Anzitutto, intorno ai centri per massaggi aleggia la reputazione di luoghi promiscui – anche quando non vengono, di fatto, offerte prestazioni sessuali ai clienti – al punto che molte donne preferiscono tenere segreto il fatto che vi lavorino. Che siano sex worker o meno, le asiatiche ivi impiegate vanno soggette a un’intersezione di odii: xenofobia, sessismo, puttanofobia. Le lavoratrici del sesso dei centri per massaggi subiscono furti e molestie. Vivono una condizione di marginalità e precariato che si è aggravata con la pandemia, anche in virtù del fatto che molte di loro non hanno potuto astenersi dal lavorare poiché prive dei requisiti per l’accesso ai sussidi, mettendo così a rischio la propria salute e la propria incolumità.
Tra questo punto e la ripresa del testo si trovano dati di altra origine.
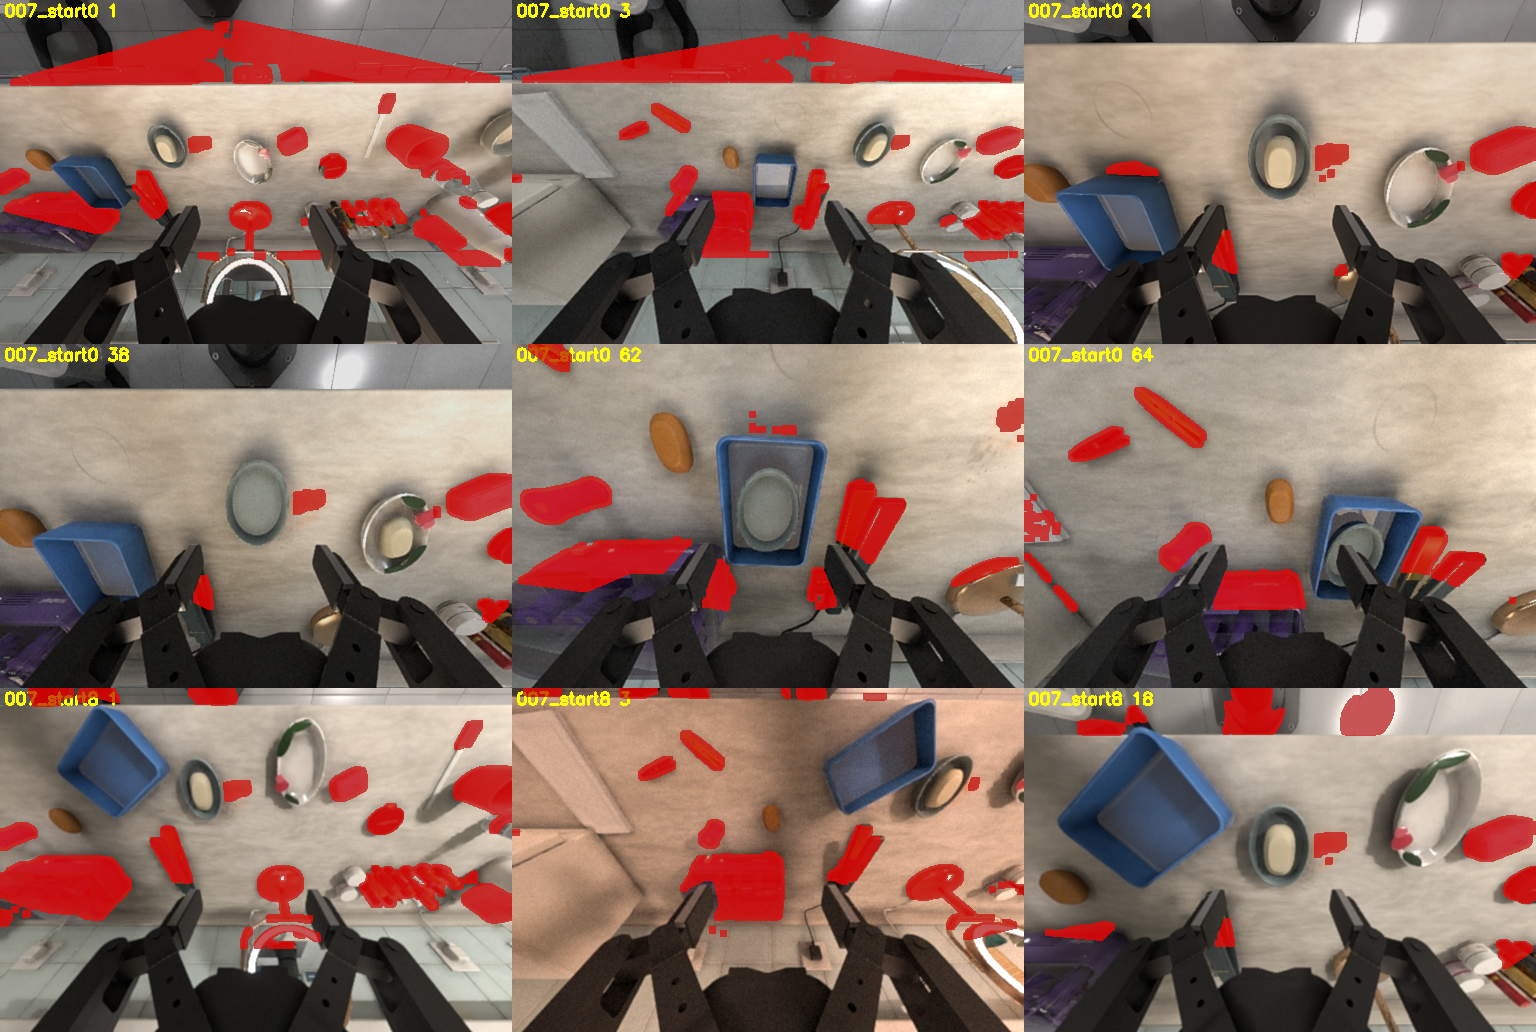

Butterfly, una rete di supporto per le sex worker asiatiche e migranti che opera negli Stati Uniti e in Canada, rivela poi, che la ragione per cui molte preferiscono non denunciare le aggressioni, i furti o le molestie subite sul posto di lavoro è la seguente: hanno molto più da temere dalla polizia che non dai clienti. Spessissimo, le denunce che le lavoratrici sporgono agli agenti si trasformano in investigazioni, dossier, vessazioni, criminalizzazione delle stesse sex worker. In tantissime raccontano di essere state ricattate, minacciate, perquisite, perseguitate da membri delle forze dell’ordine. Così, hanno imparato che, per portare serenamente avanti le proprie attività, devono stare alla larga dalla polizia. A causa della barriera linguistica, vengono fraintese o pregiudicate quando interrogate; a causa dello stato di clandestinità, alcune rischiano la deportazione.
Alla barriera linguistica si deve, tra le altre cose, anche la scelta di offrire prestazioni sessuali nei centri massaggi o lavorare come escort: le alternative proposte dalla land of opportunities alle migranti asiatiche sono il lavoro in fabbrica o nei ristoranti, con turni massacranti e paghe che non permettono loro di sfamare la famiglia o pagare l’affitto, e il sex work. Scelgono, così, di lavorare nel campo del sesso perché guadagnano meglio e gli orari di lavoro non sono sfiancanti. È una scelta legittima e non meno dignitosa di altre. Mentre la discussione si sofferma sulla possibilità di incrementare i controlli delle forze dell’ordine sui centri massaggi, dunque, bisognerebbe domandarsi perché i crimini d’odio in Occidente finiscano sempre più spesso per limitare le libertà delle vittime. Bisognerebbe, inoltre, soffermarsi a riflettere su come i governi e gli organi di governo, nell’ostinarsi a marginalizzare e a delegittimare chi opera nell’ambito del sex work, contribuiscano di fatto a rendere le donne prede eternamente facili.